Modell 1: Nach Abschluss des 1. Studienabschnitts für Humanmedizin und ab Eintritt in den 2. Studienabschnitt können sich Studierende bis zur Beendigung des Studiums (6. Studienjahr) um ein Stipendium in Form eines Fixbezuges von 950 Euro brutto (12-malig) bewerben. Im Gegenzug verpflichten sich die Studierenden, das Klinisch Praktische Jahr (KPJ) in der KAGes zu absolvieren und ab Beendigung des Studiums – abhängig von der Anzahl der Monate, für die ein Stipendium bezahlt wurde – bei der KAGes als zugewiesene Landesvertragsbedienstete im Rahmen eines vollzeitbeschäftigten Dienstverhältnisses ärztlich tätig zu sein.
Modell 2: Bewerben sich Studierende erst ab Beginn des 6. Studienjahres (Beginn des Klinisch Praktischen Jahres) bis zur Beendigung des Studiums um ein Stipendium, so kann dieses in Form eines Fixbezuges von 2.200 Euro brutto für 12 Monate gewährt werden. Im Gegenzug verpflichten sich die Studierenden ab Beendigung des Studiums für die Dauer von 42 Monaten bei der KAGes als zugewiesene Landesvertragsbedienstete im Rahmen eines vollzeitbeschäftigten Dienstverhältnisses ärztlich tätig zu sein.
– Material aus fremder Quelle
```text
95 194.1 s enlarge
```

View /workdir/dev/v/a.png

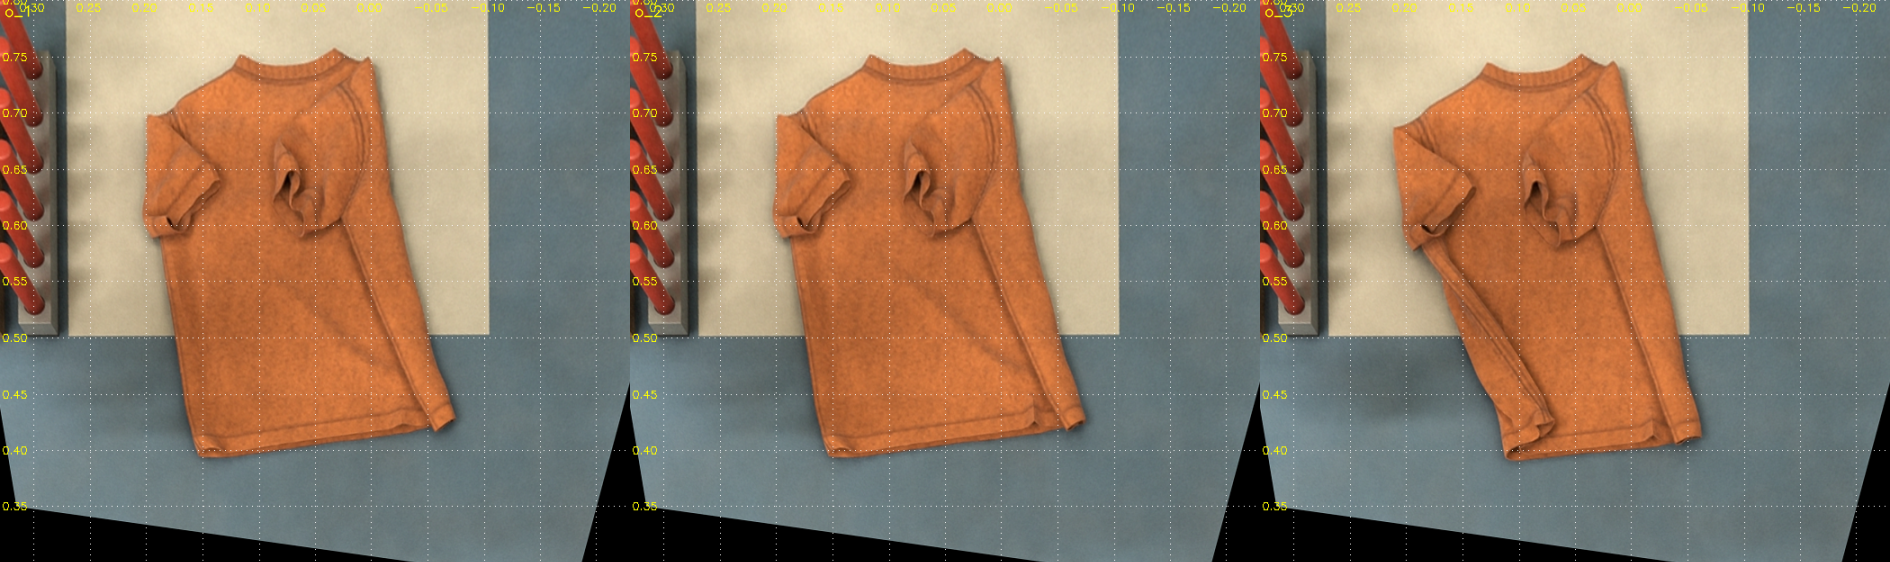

- Zehn neue Ausbildungsstellen für Fachärztinnen/Fachärzte in psychiatrische Sonderfächern – 8,04 Millionen Euro
Der Bedarf an psychiatrischer Versorgung steigt. Maßnahmen in Umsetzung des Regionalen Strukturplans Gesundheit (RSG-St 2025, V 1.2) benötigen ebenfalls ein Mehr an Fachärztinnen und -ärzten für Psychiatrie und psychotherapeutische Medizin. Da die Ausbildung jedoch sechs Jahre dauert, sind bereits jetzt die Ausbildungskapazitäten zu erhöhen. Daher werden zehn zusätzliche Ausbildungsstellen für Turnusärztinnen und -ärzte zur fachärztlichen Ausbildung für Psychiatrie und psychotherapeutische Medizin respektive für Kinder- und Jugendpsychiatrie und -psychotherapeutische Medizin in der KAGes geschaffen und finanziert. Dazu werden die Dienstpostenpläne am LKH-Univ. Klinikum Graz sowie LKH Graz II um zehn Vollzeitäquivalente aufgestockt. Turnusärztinnen und -ärzte, die auf diesen zusätzlichen Ausbildungsstellen ihre Ausbildung absolvieren, müssen sich im Vorfeld verpflichten, über einen definierten Zeitraum in einer Krankenanstalt der KAGes tätig zu sein. Dieses Modell ist vergleichbar dem, wie es zur Minderung des Mangels an Fachärztinnen und Fachärzten für Kinder- und Jugendliche bereits umgesetzt wird. Die Zulässigkeit dieser Verpflichtung wurde bereits von der Abteilung 8 Gesundheit, Pflege und Wissenschaft sowie von der Fachabteilung Verfassungsdienst (VD) geprüft.
Bei idealtypischem Ausbildungsverlauf von mindestens 72 Monaten mit Beginn ab 2023 ist für die Finanzierung von zehn Dienstposten von Kosten in der Höhe von 8,04 Millionen Euro (exkl. Valorisierung) auszugehen.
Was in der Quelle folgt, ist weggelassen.